PS – What President has not supported a farm bill? This is a great place to cut spending. Somehow, I doubt we will starve to death without it.
randy
Sep 8 2003 at 11:04am
Identities must be respected, but it is erroneous to change one thing in an identity, then pick and choose where one redistributes that change across the other items. Thus the Econ 101 comment is unfortunate and needs to be retracted; Professor Kling is using the tool improperly. One cannot escape the need for a theory to predict how other things change in response to some exogenous change; of course, one would prefer to use a theory that has survived empirical scrutiny.
Here is a “supply side” tax reduction that is likely to increase output: an investment tax credit. Demand for loans rises (for investment purposes), interest rate rise, increasing saving (hand in hand with reducing consumption); aggregate capital rises, output rises immediately (aggregate demand rises) and also as potential output grows.
This is not to say that the Bush tax cuts will accomplish this; that is a lot more uncertain.
David Thomson
Sep 8 2003 at 11:10am
“Nothing in my model would be inconsistent with this. Yes they want to ‘bribe’ their constituents…but their desires are contradictory. New York wants a new bridge or tunnel while the mid-west wants bigger farm supports.

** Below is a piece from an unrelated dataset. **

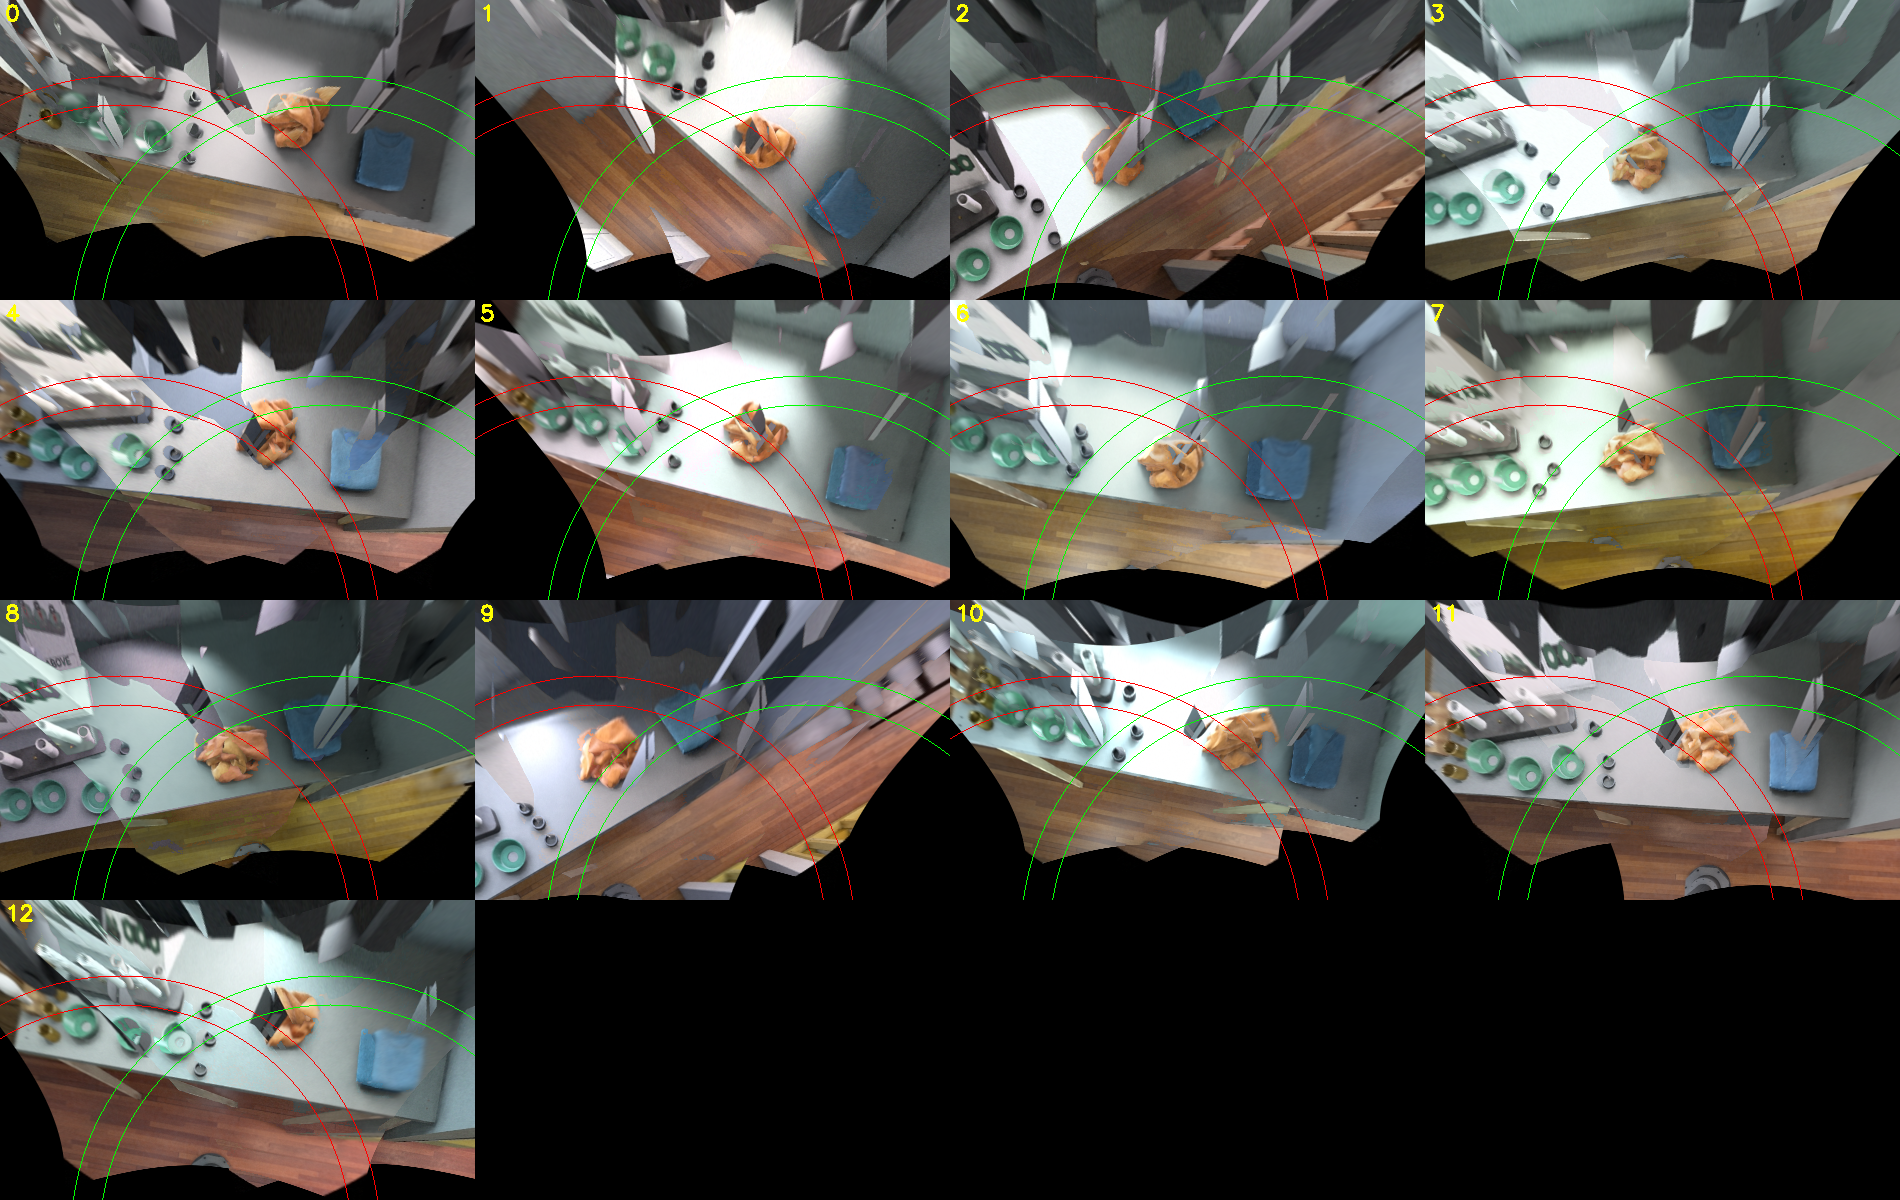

If tax revenue is suddenly $5B more, neither idea will get 50% of the votes necessary plus other people will come forward with their ideas.”
Oh gosh, you are not getting get it this time around. You are right when discussing big ticket items. However, our federal budget is being pin pricked to death. How does that old saying go? A billion here and a billion there, and after awhile we are talking about real money. It’s the two million dollars for some small town’s swimming pool and three million for another’s museum to a forgotten and long dead politician —and eventually we have a real problem. These items are not usually debated and thoroughly discussed. Once again, it’s merely a matter of my scratching your back and you scratching mine.
Mcwop
Sep 8 2003 at 11:16am
Another question. How did this model fare under Bush I versus Clinton.
Remember, Bush I raised taxes, which did not lead to surpluses or significantly lower Gov spending. In fact federal spending increased at a pretty good clip after the 1990 budget deal.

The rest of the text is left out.